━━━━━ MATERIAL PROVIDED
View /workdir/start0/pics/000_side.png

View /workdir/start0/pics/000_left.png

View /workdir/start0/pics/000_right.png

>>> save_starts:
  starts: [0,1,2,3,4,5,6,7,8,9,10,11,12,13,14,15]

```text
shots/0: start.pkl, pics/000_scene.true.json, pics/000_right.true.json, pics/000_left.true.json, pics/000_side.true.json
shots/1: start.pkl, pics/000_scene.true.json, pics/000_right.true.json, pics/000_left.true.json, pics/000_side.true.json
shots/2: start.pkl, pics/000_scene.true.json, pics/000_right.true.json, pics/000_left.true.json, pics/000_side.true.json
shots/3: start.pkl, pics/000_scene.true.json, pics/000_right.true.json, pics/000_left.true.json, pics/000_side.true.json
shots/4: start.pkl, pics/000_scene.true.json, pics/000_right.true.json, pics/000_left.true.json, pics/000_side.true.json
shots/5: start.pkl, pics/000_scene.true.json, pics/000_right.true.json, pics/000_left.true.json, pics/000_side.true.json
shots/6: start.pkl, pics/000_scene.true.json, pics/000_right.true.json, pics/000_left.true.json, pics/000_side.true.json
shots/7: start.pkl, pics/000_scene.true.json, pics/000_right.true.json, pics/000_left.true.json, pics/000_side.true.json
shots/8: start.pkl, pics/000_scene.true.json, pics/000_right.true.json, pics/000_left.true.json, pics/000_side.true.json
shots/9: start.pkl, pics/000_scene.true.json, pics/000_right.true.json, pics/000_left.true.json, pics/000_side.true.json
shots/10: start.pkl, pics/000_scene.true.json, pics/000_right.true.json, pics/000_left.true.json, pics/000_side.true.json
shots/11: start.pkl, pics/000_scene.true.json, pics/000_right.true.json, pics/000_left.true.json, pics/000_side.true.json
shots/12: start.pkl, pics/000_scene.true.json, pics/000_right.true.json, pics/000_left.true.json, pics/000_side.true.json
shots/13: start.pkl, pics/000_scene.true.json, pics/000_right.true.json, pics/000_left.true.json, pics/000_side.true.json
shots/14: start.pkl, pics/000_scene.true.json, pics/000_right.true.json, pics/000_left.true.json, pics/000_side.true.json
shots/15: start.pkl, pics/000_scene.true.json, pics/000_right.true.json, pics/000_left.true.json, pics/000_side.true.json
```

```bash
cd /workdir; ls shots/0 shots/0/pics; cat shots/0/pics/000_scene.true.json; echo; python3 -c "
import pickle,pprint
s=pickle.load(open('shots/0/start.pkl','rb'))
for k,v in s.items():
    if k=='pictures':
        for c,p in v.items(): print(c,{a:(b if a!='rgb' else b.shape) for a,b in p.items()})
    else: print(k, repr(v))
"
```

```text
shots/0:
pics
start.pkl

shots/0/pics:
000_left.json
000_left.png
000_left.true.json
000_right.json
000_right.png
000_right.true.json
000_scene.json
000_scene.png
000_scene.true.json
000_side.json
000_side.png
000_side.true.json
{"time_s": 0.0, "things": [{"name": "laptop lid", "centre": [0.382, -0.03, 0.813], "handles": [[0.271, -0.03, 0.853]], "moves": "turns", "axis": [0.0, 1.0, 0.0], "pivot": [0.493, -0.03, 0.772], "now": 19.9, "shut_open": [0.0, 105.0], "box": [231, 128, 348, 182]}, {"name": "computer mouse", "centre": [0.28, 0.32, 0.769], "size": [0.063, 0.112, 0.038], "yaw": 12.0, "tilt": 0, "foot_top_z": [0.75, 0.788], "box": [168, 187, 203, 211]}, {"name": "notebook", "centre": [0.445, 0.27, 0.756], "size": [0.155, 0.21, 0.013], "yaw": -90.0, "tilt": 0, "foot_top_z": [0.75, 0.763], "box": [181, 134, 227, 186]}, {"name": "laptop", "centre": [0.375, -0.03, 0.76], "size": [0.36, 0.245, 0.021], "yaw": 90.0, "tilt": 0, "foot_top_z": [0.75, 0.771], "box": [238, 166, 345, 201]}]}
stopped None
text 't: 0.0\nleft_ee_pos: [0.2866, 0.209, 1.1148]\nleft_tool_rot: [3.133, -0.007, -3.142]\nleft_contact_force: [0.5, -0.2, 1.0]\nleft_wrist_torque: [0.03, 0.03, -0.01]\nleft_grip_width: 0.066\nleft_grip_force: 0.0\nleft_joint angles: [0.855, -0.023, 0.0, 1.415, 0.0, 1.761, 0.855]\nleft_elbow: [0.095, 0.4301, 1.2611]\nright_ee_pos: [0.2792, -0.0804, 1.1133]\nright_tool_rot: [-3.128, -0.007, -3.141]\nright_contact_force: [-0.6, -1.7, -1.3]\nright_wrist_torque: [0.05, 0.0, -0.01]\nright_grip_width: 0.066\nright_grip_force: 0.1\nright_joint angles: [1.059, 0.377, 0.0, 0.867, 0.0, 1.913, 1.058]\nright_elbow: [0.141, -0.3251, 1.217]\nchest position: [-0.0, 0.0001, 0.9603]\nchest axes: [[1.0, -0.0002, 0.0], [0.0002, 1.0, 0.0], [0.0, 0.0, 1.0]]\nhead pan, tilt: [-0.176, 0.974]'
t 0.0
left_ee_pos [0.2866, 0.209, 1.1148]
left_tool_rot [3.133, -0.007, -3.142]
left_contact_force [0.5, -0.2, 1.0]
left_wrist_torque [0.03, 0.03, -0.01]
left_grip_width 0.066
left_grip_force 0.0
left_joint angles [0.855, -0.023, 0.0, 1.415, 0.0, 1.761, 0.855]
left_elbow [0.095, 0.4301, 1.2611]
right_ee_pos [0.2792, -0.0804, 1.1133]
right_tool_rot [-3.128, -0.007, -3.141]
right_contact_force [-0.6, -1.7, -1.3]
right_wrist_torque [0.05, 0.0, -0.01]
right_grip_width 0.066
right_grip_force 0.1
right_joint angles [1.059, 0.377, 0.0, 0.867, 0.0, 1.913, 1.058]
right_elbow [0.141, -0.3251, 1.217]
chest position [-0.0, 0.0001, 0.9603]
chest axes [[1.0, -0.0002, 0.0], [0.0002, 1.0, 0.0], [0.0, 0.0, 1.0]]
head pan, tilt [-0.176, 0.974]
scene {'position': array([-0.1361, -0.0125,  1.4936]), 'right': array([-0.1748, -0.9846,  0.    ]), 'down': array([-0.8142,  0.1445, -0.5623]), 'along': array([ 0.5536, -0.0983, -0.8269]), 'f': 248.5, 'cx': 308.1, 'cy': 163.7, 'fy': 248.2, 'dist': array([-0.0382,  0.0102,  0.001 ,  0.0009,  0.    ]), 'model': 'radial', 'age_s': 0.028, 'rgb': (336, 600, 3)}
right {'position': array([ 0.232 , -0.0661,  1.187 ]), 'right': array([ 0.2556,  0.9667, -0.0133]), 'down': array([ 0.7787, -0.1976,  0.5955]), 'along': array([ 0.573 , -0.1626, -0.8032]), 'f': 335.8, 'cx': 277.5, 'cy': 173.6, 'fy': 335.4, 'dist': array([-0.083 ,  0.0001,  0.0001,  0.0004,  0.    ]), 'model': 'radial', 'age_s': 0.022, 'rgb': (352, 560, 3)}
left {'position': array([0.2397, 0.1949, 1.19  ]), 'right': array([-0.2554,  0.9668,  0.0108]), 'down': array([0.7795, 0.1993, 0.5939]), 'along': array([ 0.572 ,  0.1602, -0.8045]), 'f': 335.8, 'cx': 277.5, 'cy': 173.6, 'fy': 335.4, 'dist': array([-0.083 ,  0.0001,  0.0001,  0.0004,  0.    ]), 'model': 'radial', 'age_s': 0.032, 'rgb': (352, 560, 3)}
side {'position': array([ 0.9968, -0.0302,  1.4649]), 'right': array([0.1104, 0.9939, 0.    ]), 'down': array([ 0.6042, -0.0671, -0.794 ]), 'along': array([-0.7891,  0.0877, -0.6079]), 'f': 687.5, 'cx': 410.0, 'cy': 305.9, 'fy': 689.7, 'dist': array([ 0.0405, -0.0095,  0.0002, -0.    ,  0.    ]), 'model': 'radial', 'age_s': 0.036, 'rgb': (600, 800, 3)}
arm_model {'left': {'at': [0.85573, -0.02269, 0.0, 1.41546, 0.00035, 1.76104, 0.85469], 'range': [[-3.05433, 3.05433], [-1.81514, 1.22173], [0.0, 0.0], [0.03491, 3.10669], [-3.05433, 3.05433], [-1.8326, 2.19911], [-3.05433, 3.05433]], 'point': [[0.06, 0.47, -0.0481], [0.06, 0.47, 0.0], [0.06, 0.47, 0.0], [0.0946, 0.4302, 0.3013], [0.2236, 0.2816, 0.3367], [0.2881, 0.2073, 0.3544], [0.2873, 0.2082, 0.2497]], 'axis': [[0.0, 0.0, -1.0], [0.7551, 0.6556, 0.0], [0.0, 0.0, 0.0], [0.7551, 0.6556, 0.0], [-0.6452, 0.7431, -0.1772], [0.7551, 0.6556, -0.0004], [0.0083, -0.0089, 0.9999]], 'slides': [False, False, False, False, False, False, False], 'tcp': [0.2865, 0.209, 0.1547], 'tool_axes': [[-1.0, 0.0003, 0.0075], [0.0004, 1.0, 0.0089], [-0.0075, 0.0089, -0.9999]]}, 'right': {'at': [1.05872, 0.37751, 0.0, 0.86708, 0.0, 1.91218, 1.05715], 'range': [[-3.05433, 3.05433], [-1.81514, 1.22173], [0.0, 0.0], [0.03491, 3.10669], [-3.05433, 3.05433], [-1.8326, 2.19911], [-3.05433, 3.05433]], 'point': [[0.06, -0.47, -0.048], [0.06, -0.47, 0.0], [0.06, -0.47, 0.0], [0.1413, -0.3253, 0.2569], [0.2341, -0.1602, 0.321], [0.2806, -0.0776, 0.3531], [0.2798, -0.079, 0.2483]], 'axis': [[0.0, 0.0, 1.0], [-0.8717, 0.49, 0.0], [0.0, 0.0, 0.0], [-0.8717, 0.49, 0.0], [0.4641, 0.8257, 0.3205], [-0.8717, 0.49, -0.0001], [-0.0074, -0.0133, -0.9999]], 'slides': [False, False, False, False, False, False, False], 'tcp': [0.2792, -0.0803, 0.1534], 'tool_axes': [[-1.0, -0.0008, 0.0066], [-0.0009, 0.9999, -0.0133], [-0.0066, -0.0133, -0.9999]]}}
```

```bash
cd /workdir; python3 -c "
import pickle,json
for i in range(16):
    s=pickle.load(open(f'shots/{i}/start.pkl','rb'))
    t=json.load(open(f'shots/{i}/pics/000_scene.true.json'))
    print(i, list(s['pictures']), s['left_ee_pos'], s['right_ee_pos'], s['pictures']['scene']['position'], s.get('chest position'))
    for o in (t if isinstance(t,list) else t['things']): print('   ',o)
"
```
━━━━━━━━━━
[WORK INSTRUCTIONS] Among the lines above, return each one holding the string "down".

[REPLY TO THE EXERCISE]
scene {'position': array([-0.1361, -0.0125,  1.4936]), 'right': array([-0.1748, -0.9846,  0.    ]), 'down': array([-0.8142,  0.1445, -0.5623]), 'along': array([ 0.5536, -0.0983, -0.8269]), 'f': 248.5, 'cx': 308.1, 'cy': 163.7, 'fy': 248.2, 'dist': array([-0.0382,  0.0102,  0.001 ,  0.0009,  0.    ]), 'model': 'radial', 'age_s': 0.028, 'rgb': (336, 600, 3)}
right {'position': array([ 0.232 , -0.0661,  1.187 ]), 'right': array([ 0.2556,  0.9667, -0.0133]), 'down': array([ 0.7787, -0.1976,  0.5955]), 'along': array([ 0.573 , -0.1626, -0.8032]), 'f': 335.8, 'cx': 277.5, 'cy': 173.6, 'fy': 335.4, 'dist': array([-0.083 ,  0.0001,  0.0001,  0.0004,  0.    ]), 'model': 'radial', 'age_s': 0.022, 'rgb': (352, 560, 3)}
left {'position': array([0.2397, 0.1949, 1.19  ]), 'right': array([-0.2554,  0.9668,  0.0108]), 'down': array([0.7795, 0.1993, 0.5939]), 'along': array([ 0.572 ,  0.1602, -0.8045]), 'f': 335.8, 'cx': 277.5, 'cy': 173.6, 'fy': 335.4, 'dist': array([-0.083 ,  0.0001,  0.0001,  0.0004,  0.    ]), 'model': 'radial', 'age_s': 0.032, 'rgb': (352, 560, 3)}
side {'position': array([ 0.9968, -0.0302,  1.4649]), 'right': array([0.1104, 0.9939, 0.    ]), 'down': array([ 0.6042, -0.0671, -0.794 ]), 'along': array([-0.7891,  0.0877, -0.6079]), 'f': 687.5, 'cx': 410.0, 'cy': 305.9, 'fy': 689.7, 'dist': array([ 0.0405, -0.0095,  0.0002, -0.    ,  0.    ]), 'model': 'radial', 'age_s': 0.036, 'rgb': (600, 800, 3)}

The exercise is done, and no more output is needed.